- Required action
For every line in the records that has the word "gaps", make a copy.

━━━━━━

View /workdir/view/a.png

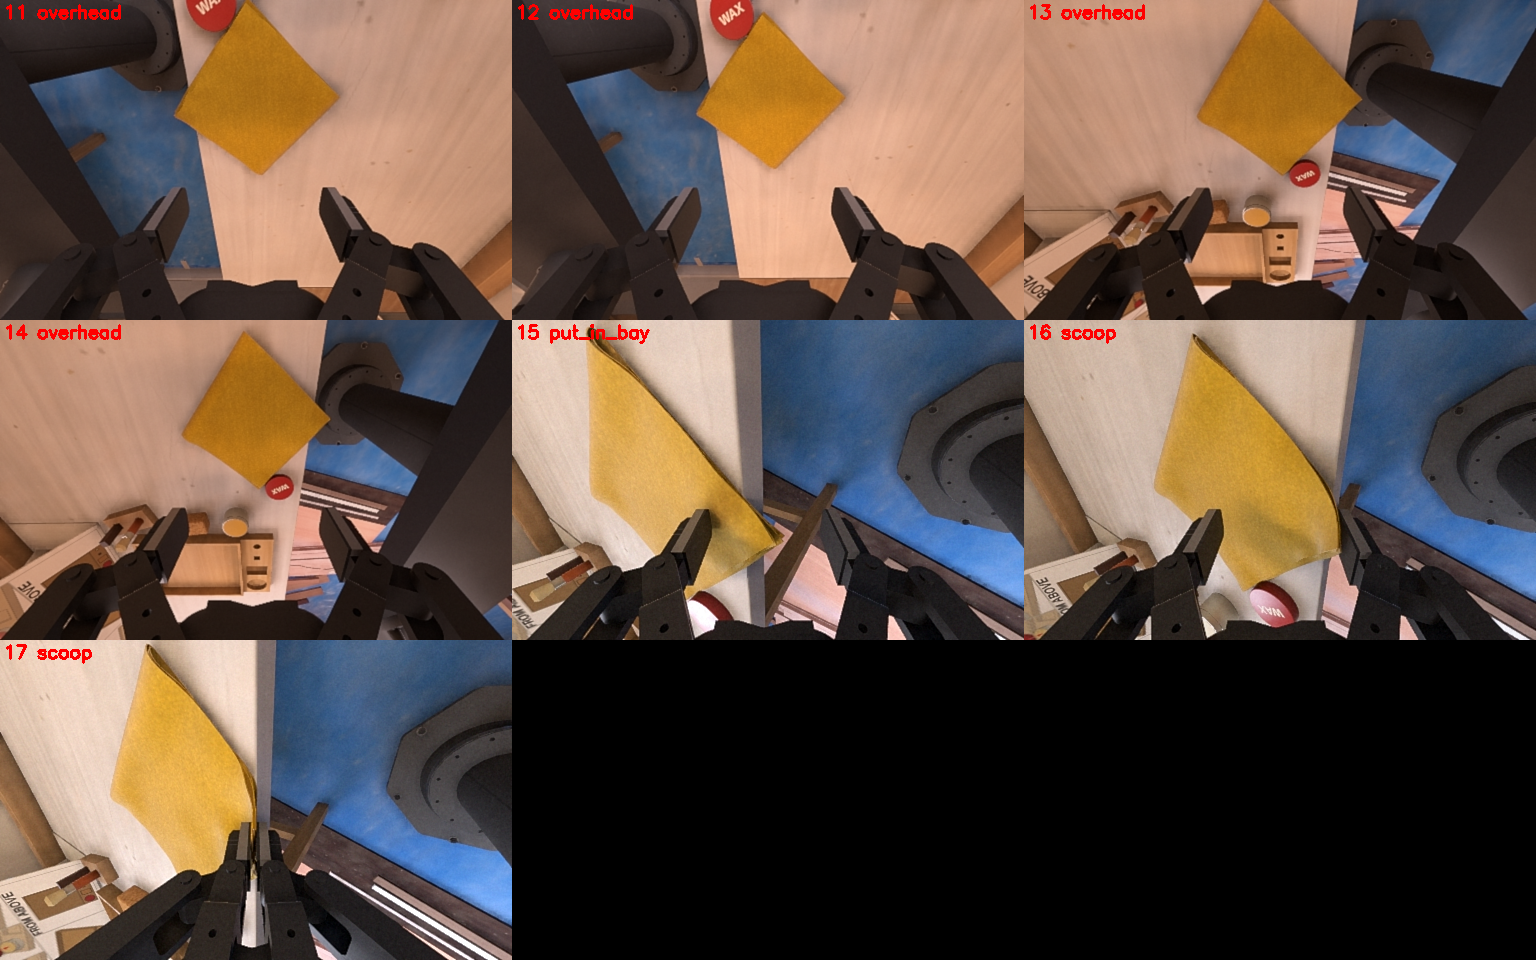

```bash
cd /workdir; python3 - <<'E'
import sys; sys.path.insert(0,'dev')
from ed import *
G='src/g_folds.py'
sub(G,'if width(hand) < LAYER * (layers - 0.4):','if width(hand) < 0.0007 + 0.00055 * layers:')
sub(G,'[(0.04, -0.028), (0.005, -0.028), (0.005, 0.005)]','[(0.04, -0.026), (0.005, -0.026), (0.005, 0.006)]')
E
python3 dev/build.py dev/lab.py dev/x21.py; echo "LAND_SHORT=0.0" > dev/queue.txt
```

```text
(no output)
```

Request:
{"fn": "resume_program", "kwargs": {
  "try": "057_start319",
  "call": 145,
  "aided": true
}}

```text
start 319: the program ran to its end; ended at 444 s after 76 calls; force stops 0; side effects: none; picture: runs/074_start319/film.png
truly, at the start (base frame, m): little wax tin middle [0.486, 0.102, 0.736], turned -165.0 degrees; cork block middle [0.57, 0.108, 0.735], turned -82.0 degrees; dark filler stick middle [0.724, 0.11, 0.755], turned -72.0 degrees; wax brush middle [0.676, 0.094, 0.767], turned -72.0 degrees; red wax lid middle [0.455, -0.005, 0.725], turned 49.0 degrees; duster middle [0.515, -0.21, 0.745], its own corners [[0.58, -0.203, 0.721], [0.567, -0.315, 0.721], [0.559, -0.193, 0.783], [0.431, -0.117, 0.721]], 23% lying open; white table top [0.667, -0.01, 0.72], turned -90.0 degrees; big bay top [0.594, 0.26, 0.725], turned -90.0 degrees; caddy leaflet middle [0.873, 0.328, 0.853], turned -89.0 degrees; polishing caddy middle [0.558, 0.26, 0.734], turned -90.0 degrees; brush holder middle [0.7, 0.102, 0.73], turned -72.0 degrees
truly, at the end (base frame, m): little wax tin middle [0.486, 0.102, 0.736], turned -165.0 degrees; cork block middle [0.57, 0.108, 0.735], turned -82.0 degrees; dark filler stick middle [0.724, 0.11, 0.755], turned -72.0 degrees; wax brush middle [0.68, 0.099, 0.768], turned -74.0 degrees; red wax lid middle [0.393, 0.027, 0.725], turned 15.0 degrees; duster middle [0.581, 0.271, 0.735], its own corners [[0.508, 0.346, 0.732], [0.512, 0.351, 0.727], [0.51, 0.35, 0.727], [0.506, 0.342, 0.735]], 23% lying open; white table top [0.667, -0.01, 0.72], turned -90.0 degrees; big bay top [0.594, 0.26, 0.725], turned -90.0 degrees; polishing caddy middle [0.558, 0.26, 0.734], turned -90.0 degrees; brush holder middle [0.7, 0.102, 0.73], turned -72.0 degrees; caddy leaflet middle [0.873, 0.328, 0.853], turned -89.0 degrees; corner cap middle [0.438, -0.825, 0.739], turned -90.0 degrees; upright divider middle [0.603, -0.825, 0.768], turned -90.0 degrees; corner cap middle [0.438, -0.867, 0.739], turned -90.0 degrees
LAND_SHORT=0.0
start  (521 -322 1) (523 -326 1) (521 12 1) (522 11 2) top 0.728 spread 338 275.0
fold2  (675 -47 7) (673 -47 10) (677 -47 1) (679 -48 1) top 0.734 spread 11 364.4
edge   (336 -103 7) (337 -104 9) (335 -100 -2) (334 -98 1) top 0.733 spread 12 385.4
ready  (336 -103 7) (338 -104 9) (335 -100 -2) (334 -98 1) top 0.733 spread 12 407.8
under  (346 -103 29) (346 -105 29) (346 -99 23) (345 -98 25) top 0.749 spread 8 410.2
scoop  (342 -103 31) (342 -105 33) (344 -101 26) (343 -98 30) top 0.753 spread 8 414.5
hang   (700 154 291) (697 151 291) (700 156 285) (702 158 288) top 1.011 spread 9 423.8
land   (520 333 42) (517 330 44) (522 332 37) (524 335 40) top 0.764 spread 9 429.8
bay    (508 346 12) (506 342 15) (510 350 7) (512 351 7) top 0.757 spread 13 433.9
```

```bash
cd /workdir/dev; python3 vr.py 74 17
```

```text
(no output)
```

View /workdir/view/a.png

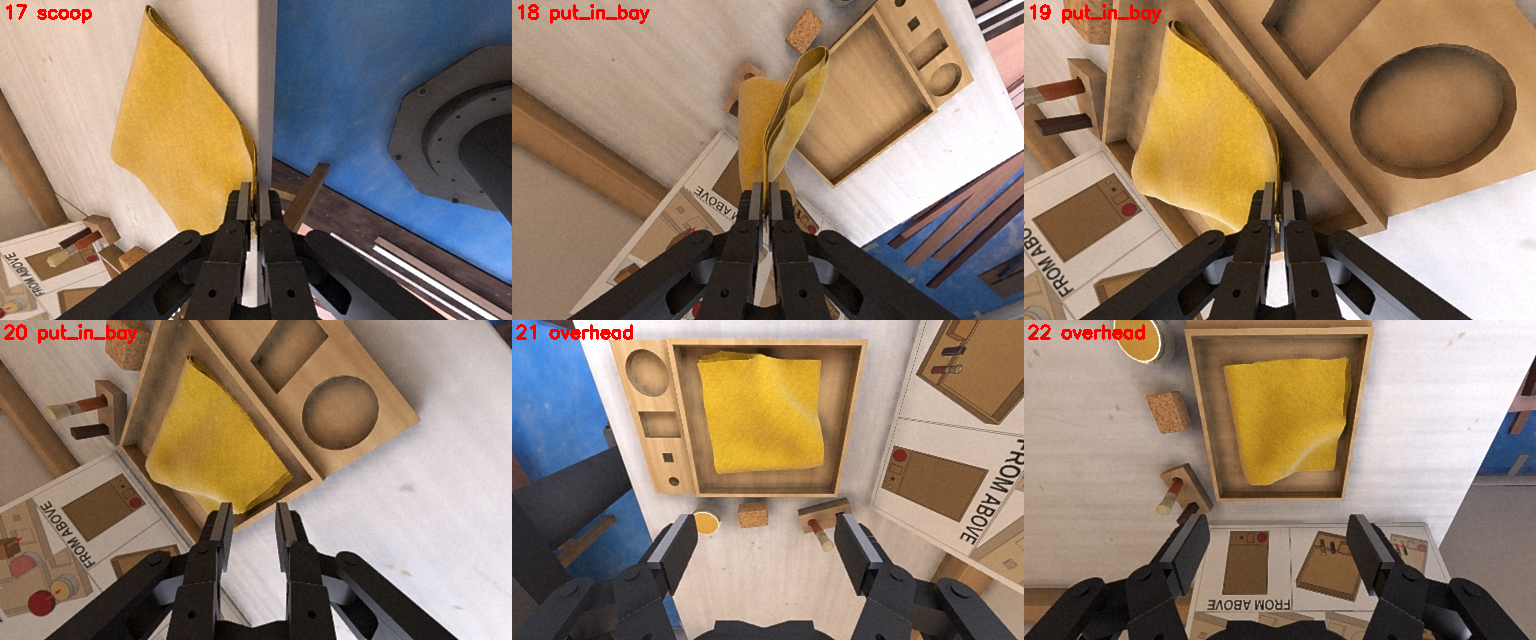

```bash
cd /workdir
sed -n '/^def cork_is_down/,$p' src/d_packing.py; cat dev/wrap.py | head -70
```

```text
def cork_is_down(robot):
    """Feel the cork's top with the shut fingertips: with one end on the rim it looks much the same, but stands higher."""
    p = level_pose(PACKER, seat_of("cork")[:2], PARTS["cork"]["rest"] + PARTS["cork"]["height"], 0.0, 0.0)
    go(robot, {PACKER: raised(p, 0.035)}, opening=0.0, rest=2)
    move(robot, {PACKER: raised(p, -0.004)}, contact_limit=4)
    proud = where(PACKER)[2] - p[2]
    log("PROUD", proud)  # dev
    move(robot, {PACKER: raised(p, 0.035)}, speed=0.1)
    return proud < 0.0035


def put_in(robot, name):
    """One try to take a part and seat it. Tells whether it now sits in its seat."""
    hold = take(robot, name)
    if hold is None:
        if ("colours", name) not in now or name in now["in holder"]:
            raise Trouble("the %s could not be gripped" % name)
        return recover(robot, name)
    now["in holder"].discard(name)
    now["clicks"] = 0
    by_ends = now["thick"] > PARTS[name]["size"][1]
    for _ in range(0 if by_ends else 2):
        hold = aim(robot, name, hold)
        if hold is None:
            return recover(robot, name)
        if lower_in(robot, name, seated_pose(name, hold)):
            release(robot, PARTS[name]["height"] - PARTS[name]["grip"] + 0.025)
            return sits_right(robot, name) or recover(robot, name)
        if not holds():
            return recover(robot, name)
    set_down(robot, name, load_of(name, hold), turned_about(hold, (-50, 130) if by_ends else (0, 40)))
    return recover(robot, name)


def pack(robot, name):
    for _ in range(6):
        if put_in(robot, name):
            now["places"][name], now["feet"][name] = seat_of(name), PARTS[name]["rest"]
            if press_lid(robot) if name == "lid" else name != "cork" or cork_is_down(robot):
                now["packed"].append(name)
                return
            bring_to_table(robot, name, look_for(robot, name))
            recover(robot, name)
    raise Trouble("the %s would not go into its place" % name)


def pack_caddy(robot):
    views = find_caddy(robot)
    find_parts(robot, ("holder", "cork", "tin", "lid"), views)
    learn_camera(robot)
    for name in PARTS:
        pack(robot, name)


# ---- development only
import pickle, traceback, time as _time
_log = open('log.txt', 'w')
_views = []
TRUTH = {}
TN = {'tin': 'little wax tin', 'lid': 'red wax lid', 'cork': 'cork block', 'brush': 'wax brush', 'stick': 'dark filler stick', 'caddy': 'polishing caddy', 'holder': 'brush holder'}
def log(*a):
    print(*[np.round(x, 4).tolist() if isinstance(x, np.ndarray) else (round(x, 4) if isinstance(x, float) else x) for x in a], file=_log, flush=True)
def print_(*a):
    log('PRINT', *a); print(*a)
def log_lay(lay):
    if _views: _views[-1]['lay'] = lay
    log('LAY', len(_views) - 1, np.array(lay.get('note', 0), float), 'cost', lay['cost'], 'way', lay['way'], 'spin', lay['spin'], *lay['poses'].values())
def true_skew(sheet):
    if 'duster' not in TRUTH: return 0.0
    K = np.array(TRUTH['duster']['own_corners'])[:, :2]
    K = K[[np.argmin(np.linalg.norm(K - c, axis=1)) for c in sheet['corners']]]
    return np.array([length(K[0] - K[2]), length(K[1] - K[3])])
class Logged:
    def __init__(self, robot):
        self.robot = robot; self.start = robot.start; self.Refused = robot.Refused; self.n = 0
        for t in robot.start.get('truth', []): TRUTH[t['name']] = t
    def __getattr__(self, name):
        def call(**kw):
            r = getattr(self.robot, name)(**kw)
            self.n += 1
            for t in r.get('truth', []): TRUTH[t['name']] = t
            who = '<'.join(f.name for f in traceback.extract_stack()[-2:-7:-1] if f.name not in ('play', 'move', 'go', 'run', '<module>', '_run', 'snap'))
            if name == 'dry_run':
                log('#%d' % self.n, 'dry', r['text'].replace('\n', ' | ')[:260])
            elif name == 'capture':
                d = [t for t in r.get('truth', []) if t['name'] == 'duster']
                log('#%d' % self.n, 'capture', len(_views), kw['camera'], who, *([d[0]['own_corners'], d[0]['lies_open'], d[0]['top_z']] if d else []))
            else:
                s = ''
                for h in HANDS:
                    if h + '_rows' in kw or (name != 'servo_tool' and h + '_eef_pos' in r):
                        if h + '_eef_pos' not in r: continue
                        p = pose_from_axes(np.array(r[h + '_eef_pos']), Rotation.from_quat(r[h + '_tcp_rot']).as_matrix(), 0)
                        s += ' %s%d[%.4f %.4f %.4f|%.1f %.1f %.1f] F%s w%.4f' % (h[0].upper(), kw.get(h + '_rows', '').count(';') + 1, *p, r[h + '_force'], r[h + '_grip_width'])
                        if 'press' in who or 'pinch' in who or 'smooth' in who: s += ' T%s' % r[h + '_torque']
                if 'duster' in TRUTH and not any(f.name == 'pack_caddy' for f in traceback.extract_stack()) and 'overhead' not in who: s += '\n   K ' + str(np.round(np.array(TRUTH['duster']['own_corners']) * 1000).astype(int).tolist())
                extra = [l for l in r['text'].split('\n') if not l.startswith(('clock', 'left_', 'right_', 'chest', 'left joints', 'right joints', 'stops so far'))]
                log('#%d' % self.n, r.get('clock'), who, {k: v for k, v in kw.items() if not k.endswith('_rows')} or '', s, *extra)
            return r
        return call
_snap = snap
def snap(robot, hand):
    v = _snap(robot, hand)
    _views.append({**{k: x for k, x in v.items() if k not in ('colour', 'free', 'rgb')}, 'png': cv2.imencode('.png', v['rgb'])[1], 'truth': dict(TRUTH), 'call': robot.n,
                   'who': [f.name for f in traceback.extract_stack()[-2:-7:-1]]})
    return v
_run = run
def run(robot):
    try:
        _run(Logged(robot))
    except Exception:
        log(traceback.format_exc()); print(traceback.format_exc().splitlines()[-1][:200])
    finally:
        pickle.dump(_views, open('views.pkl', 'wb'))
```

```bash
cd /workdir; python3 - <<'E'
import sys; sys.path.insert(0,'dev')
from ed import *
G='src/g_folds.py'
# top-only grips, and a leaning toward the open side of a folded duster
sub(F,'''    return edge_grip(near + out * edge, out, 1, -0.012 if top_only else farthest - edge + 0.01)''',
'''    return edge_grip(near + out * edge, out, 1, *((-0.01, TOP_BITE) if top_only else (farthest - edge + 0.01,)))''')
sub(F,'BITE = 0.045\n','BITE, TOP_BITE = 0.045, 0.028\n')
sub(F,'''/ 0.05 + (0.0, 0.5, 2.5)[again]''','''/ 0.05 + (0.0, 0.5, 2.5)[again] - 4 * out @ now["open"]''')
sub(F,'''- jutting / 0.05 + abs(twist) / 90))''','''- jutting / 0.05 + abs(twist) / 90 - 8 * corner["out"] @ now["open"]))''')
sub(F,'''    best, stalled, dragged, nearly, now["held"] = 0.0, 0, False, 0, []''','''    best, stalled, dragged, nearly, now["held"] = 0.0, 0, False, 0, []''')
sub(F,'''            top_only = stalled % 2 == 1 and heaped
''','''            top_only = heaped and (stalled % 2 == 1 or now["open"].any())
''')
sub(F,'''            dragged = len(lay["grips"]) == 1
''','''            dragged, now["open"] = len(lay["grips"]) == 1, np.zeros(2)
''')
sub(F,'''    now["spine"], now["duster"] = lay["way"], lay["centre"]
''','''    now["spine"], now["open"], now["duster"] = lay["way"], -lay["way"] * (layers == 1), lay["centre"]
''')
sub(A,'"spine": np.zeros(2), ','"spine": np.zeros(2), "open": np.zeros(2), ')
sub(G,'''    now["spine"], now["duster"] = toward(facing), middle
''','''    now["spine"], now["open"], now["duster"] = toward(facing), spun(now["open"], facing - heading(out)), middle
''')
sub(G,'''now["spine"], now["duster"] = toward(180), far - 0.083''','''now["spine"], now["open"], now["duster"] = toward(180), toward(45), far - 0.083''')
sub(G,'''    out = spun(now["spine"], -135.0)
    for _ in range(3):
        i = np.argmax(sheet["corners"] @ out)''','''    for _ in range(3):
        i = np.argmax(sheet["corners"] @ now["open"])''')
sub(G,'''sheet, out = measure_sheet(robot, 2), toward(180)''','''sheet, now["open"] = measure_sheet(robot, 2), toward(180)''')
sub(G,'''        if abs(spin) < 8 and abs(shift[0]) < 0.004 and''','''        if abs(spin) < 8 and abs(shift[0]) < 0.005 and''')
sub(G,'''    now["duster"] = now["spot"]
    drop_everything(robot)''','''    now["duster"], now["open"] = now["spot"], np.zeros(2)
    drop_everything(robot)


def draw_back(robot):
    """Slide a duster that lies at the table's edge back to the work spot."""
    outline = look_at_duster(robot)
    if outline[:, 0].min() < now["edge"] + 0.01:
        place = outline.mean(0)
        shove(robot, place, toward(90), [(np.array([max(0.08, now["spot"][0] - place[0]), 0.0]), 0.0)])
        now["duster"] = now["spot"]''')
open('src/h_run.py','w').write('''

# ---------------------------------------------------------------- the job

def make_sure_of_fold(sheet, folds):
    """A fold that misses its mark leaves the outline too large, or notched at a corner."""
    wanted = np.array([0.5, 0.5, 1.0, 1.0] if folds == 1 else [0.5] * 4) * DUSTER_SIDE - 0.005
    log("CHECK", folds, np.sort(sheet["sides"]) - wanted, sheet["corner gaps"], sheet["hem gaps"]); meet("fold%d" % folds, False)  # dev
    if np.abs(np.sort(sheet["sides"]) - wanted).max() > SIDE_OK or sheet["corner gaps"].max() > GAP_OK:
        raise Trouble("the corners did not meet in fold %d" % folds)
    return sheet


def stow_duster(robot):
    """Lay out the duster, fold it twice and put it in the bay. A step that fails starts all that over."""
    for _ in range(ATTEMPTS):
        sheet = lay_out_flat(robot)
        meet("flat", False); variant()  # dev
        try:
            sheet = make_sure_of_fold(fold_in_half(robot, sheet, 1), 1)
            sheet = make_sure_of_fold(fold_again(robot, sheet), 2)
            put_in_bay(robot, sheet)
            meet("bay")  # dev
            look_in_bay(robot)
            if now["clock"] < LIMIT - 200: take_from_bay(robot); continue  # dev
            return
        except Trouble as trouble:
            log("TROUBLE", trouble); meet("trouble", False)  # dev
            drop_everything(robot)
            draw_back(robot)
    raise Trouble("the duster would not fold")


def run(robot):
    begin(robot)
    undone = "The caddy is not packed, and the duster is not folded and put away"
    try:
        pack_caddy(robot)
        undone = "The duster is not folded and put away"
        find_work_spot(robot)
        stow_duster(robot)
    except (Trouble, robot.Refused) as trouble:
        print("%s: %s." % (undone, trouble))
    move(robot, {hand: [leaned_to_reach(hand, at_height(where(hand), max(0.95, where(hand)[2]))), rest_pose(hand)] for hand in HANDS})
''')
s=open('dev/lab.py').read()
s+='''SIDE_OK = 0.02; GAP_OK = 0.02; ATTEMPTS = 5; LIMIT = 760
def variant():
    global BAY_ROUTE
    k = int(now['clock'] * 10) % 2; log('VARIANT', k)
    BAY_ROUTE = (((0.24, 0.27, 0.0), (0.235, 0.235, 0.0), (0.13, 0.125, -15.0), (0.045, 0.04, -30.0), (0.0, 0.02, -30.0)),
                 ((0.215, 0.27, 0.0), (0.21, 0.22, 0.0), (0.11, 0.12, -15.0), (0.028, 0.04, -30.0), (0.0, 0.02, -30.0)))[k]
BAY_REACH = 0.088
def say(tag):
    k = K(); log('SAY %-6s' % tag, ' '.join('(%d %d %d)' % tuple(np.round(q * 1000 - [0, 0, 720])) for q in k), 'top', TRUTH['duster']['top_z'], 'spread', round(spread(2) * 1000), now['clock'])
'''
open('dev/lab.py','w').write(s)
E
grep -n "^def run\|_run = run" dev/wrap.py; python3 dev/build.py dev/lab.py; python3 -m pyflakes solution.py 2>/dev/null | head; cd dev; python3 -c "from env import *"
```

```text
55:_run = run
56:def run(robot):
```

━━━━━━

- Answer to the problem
    log("CHECK", folds, np.sort(sheet["sides"]) - wanted, sheet["corner gaps"], sheet["hem gaps"]); meet("fold%d" % folds, False)  # dev
    if np.abs(np.sort(sheet["sides"]) - wanted).max() > SIDE_OK or sheet["corner gaps"].max() > GAP_OK:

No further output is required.